When Long returned home from the camp she began volunteering at a physiotherapy centre in the morning before school and at lunchtime.

The 30-year-old entrepreneur’s journey to reach her goal would take her across the pond, then back home again.

After high school, she applied to Sheridan College, “but I was declined. You needed a degree to get in. I had a moment of devastation, there was no way to get in at Sheridan, so I had to look at other options,” she said.

Her boyfriend at the time, now husband, Marc is of English decent and was trying to play professional hockey in England.

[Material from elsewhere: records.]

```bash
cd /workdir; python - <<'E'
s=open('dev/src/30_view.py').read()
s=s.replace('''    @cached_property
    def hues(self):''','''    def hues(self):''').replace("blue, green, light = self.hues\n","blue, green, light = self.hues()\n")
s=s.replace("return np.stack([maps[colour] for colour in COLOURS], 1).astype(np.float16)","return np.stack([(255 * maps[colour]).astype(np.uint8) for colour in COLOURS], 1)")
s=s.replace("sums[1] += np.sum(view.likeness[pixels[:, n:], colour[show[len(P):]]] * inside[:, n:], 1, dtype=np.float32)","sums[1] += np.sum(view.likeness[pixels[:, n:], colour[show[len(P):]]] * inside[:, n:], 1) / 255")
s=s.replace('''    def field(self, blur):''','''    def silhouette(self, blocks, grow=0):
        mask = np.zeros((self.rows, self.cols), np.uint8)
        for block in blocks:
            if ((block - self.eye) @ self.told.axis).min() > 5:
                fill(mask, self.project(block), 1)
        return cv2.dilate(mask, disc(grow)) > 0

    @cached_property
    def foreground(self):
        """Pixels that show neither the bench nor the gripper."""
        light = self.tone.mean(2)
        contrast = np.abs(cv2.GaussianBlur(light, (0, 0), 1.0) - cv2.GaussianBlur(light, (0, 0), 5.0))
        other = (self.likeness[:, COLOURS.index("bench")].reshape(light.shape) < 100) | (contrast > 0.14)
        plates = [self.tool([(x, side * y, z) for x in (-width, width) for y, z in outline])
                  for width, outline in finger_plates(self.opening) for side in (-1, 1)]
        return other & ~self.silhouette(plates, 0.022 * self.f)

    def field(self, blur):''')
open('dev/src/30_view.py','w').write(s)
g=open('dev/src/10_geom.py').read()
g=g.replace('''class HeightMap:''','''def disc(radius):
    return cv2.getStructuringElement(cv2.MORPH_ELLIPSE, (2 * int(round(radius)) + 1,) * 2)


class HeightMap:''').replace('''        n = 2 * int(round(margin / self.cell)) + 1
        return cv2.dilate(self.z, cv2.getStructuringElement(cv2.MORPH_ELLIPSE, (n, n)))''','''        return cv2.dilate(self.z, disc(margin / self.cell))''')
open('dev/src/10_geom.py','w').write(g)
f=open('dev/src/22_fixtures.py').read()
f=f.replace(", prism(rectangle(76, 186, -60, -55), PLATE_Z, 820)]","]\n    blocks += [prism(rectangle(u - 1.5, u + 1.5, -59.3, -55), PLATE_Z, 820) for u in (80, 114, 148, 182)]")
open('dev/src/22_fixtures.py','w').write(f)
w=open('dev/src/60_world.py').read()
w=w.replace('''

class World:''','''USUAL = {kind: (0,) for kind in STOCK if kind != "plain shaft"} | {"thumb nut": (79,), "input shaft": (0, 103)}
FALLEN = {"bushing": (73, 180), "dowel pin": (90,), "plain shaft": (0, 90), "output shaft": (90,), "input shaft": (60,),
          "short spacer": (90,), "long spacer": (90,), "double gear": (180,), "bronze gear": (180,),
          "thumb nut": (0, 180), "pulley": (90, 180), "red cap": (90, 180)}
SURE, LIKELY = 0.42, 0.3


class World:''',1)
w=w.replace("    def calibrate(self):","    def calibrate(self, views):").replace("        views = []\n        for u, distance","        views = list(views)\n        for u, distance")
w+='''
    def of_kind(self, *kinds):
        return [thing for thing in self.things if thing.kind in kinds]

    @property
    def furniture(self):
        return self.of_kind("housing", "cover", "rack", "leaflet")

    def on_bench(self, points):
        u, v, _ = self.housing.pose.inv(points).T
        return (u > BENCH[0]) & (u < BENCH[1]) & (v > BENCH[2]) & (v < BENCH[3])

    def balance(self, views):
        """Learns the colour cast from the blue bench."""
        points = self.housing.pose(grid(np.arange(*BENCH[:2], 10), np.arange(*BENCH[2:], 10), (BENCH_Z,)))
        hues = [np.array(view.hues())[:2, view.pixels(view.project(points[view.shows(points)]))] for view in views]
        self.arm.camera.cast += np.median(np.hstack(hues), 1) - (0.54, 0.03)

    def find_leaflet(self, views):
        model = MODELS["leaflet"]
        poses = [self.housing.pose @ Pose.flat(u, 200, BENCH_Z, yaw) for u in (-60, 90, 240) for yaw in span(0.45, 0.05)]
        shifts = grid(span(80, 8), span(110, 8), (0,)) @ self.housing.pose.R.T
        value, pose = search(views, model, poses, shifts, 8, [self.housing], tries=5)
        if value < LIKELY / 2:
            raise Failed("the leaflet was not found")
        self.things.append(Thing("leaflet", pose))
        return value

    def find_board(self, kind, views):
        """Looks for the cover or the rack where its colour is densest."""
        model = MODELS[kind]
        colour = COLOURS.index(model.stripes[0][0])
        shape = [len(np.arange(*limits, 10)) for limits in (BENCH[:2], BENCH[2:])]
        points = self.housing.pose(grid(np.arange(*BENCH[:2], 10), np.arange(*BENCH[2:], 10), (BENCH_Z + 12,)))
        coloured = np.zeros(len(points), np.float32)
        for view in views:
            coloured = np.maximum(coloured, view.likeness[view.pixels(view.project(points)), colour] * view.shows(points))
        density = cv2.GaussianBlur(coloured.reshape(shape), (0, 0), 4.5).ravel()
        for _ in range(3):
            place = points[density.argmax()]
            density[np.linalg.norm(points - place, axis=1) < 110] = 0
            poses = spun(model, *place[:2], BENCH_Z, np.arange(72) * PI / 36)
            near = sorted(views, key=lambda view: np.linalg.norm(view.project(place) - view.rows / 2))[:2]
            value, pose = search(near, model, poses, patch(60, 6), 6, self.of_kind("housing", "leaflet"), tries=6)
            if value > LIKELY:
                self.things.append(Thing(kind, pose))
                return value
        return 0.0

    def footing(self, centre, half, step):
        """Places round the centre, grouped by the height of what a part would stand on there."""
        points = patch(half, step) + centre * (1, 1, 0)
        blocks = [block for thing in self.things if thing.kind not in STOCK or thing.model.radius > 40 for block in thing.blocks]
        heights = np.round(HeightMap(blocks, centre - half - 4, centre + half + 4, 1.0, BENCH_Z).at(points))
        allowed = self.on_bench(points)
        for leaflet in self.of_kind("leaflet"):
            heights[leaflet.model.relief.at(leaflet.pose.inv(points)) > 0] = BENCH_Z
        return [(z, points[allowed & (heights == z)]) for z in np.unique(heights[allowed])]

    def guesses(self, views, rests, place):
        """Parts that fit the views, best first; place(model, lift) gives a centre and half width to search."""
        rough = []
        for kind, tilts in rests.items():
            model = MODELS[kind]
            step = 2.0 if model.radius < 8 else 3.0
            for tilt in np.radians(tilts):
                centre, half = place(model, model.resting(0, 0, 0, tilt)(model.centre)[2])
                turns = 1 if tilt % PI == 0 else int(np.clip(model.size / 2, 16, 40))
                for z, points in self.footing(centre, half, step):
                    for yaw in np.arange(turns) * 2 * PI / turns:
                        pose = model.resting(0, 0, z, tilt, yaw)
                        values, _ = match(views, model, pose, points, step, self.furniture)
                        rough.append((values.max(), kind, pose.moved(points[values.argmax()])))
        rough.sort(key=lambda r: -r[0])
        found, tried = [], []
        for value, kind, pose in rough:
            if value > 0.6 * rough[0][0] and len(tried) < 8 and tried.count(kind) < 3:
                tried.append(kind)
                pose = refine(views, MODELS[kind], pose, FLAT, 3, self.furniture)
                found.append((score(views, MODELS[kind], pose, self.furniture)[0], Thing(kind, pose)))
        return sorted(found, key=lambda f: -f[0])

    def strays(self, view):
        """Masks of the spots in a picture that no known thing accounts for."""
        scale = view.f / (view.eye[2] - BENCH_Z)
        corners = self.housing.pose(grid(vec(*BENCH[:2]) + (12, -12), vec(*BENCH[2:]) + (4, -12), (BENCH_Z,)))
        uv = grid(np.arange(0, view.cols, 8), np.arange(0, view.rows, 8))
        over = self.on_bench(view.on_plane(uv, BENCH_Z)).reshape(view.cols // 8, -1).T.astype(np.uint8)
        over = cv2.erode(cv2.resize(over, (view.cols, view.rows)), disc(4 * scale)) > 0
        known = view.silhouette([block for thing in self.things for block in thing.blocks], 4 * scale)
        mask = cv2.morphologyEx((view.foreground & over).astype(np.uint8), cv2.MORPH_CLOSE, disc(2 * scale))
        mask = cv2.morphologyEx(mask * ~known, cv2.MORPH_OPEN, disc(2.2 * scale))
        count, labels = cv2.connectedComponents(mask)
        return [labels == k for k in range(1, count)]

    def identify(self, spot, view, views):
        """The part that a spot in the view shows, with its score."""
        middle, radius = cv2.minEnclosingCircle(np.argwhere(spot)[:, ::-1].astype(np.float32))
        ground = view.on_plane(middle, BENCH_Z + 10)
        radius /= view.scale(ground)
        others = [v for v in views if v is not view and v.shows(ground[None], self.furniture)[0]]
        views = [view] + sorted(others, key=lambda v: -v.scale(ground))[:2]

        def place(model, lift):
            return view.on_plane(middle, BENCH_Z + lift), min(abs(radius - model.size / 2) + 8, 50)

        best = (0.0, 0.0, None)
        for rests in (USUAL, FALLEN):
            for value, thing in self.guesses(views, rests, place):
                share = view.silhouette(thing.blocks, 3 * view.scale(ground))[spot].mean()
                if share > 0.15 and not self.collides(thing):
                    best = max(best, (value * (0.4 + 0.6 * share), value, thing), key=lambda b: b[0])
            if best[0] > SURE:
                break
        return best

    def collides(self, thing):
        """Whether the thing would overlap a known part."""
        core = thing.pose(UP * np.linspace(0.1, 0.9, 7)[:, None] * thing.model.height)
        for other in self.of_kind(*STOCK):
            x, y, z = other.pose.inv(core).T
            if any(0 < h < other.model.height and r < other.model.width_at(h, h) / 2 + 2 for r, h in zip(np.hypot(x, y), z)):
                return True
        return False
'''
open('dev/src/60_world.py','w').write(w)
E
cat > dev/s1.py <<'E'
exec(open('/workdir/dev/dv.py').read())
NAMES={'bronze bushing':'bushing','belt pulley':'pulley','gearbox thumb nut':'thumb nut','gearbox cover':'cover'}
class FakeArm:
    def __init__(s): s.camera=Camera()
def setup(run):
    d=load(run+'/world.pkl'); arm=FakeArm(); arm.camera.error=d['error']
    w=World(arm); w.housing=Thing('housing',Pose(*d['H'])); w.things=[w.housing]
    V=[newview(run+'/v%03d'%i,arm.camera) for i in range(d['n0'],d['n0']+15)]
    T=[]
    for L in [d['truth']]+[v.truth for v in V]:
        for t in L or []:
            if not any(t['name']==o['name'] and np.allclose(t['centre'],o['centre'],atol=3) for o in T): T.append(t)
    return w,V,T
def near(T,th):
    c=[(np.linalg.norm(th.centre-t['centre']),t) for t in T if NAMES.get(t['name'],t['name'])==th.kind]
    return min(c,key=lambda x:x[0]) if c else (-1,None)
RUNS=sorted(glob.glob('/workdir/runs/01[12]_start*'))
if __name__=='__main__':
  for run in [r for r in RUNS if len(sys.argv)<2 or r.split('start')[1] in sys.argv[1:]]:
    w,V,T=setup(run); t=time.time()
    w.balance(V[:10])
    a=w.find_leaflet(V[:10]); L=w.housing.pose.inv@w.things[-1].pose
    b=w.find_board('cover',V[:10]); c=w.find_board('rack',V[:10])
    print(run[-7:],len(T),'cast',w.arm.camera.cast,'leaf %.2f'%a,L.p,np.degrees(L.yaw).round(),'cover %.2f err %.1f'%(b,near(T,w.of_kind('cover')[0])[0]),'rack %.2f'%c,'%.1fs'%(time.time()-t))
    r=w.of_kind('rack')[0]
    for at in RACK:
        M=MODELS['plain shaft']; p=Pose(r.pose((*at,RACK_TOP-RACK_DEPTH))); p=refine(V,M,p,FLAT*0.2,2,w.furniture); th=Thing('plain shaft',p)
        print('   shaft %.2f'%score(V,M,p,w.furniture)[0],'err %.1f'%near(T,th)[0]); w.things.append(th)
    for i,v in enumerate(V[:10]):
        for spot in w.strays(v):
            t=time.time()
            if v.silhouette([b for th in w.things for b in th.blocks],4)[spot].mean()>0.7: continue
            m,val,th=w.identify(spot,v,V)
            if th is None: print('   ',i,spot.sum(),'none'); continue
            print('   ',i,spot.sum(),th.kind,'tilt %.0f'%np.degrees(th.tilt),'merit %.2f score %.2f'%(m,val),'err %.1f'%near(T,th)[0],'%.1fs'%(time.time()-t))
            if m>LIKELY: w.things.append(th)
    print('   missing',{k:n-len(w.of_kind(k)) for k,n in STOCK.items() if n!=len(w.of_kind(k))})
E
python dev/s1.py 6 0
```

So Long said, “I applied and got in (University of North London) and went a year before him.”

During her time in the UK, Long connected with a coach from North Bay working with the London Racers Ice Hockey Team. She also reunited with Marc.

After six years in England, the couple felt it was time to return home.

“We decided to move home, be adults and have a family,” Long said, explaining she gave birth to her first son three months after returning to North Bay.

Long never thought her path would lead her back home, but here she was, a young unemployed mother.

“I moved home pregnant with no job, and my husband didn’t have a job either,” she said.

The situation was a great opportunity for Cor Maximus to be born.

“Initially it was, ‘I need to have a job so let’s make one,’” Long said. “I never wanted to do clinic work. It was more- there were no opportunities for me in sports medicine.”

Long took the initiative and sat down with a local business owner who taught her what he knew. Ironically, he became her first investor.

Long caught a break when she was awarded a Northern Ontario Heritage Fund grant for $25,000.

Cor Maximus opened its doors with limited staff, space and the major investor volunteering as the business secretary.

“He sat and taught me the business for the first year,” Long said. “I don’t think it would have flown without him.”

Cor Maximus quickly grew out of their space and had to double its size after 18 months of operation.

Today, with five full-time and two part-time practitioners, two front desk staff and 12 fitness trainers, Long has created a centre for sports therapy professionals.

“That was the goal all along,” she said. “We were trying to pull people back who left the North, to provide the health care jobs needed in the North.”

It’s a difficult task, Long said, “by all means we are getting better and creating connections, but it’s tough.”

As of mid April, Cor Maximus was advertising on their website two employment opportunities, a massage therapist and an acupuncturist.